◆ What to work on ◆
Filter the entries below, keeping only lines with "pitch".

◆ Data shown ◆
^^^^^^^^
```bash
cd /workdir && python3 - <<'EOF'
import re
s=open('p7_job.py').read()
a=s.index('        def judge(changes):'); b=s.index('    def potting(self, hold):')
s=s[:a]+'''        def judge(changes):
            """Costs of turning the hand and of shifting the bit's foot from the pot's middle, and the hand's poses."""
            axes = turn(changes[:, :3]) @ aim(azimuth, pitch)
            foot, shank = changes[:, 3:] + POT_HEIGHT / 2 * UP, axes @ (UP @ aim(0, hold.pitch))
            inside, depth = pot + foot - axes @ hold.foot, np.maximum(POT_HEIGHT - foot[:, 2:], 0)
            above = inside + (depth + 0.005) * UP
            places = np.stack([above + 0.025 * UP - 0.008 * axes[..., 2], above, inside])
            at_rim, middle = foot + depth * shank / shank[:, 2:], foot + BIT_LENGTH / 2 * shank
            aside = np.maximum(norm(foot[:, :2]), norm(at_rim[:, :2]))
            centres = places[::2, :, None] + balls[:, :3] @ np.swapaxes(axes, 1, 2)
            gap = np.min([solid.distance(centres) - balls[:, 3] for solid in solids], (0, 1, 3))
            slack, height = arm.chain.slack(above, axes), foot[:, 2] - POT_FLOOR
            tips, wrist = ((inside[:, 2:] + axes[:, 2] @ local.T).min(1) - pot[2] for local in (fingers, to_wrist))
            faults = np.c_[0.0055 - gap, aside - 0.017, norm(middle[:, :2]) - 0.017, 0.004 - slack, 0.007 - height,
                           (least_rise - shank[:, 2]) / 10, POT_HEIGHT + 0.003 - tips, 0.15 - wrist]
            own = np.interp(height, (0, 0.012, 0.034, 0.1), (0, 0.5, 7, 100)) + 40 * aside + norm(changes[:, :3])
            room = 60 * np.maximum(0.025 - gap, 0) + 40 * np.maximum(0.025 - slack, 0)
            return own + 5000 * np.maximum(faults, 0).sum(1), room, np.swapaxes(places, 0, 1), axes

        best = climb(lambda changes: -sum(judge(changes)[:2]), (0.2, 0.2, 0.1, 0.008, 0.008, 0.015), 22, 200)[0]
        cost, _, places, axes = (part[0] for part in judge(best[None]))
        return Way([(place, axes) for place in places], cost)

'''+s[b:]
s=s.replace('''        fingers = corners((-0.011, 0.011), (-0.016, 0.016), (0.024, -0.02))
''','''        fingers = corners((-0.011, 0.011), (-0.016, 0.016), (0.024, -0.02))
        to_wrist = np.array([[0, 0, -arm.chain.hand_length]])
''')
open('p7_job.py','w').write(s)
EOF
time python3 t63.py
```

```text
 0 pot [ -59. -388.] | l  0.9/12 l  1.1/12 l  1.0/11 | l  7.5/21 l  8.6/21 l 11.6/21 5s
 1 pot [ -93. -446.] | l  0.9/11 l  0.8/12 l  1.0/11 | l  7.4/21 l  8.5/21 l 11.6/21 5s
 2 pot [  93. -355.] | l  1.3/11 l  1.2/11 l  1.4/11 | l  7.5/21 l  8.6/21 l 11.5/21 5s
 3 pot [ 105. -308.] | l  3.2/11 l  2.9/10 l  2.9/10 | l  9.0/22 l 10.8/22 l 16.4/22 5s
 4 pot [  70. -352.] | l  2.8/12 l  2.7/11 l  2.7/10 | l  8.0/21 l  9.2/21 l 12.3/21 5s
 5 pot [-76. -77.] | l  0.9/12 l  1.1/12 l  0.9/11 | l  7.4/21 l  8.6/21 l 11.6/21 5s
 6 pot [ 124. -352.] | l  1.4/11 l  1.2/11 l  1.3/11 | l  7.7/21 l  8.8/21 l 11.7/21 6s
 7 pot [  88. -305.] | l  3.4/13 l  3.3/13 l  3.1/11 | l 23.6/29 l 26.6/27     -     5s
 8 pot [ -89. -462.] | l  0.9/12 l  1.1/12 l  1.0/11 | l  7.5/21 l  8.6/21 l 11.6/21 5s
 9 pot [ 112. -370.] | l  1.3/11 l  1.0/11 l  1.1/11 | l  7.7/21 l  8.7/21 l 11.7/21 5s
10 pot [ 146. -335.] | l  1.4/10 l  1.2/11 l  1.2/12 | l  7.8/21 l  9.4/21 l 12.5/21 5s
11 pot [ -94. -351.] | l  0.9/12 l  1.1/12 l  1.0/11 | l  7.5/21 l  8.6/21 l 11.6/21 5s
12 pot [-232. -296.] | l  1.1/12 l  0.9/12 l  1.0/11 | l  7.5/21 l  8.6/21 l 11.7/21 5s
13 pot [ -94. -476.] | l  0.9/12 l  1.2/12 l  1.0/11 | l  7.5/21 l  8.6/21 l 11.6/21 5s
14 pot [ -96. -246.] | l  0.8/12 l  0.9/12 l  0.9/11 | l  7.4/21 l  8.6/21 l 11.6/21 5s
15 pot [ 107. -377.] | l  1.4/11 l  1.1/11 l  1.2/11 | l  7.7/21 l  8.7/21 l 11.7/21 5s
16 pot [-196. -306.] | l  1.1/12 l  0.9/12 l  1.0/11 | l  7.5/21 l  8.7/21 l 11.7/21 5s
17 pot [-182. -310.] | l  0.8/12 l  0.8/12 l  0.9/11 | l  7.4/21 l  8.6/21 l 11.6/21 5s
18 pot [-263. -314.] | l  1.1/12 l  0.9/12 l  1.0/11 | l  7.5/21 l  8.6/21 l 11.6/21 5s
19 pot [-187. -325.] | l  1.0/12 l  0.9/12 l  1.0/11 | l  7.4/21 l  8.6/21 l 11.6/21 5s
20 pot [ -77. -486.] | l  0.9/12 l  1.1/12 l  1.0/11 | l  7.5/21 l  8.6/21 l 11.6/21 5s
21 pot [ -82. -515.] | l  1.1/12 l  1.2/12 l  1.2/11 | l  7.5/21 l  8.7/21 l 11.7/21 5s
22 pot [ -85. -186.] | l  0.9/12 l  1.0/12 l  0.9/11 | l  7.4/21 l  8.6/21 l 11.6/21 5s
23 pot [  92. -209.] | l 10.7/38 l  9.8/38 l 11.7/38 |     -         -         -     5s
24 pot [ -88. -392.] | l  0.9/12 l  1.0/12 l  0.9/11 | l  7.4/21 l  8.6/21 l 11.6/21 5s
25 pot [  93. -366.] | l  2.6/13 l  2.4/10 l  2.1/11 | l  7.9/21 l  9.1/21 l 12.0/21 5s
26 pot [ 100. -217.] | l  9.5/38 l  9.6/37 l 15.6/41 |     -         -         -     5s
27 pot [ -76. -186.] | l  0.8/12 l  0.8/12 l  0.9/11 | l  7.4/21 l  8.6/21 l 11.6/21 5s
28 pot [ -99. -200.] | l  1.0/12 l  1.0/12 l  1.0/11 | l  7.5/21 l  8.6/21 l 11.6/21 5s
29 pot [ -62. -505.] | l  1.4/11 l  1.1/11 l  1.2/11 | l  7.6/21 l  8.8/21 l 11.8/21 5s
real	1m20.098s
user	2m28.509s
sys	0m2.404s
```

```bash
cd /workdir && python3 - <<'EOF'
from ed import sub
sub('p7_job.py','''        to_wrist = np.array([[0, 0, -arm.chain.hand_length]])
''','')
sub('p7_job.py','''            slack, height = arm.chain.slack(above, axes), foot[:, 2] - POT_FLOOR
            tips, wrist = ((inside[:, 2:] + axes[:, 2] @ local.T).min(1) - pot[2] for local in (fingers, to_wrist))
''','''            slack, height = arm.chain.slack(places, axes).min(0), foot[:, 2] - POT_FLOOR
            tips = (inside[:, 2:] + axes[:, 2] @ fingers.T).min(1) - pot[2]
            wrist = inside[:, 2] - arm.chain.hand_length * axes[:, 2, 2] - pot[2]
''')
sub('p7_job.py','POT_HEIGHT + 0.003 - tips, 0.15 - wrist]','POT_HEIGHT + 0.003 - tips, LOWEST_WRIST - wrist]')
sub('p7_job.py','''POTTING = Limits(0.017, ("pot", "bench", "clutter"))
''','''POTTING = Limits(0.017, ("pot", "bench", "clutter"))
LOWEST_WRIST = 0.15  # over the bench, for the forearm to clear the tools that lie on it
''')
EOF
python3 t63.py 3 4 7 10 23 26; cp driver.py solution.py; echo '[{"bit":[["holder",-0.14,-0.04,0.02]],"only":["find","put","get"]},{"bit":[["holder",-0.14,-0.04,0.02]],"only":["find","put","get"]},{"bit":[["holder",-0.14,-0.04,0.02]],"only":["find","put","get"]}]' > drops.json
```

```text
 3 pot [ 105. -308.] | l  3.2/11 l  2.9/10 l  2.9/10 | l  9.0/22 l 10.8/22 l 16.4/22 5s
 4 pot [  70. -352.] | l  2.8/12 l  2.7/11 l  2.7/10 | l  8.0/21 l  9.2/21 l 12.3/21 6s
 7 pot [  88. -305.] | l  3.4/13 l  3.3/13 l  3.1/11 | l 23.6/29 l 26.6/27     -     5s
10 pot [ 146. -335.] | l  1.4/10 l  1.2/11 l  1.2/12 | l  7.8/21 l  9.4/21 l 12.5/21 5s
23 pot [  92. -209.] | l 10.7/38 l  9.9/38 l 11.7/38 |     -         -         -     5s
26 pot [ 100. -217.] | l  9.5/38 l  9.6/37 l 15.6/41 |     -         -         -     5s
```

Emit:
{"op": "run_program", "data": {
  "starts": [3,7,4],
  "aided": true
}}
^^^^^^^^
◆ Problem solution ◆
            axes = turn(changes[:, :3]) @ aim(azimuth, pitch)
            foot, shank = changes[:, 3:] + POT_HEIGHT / 2 * UP, axes @ (UP @ aim(0, hold.pitch))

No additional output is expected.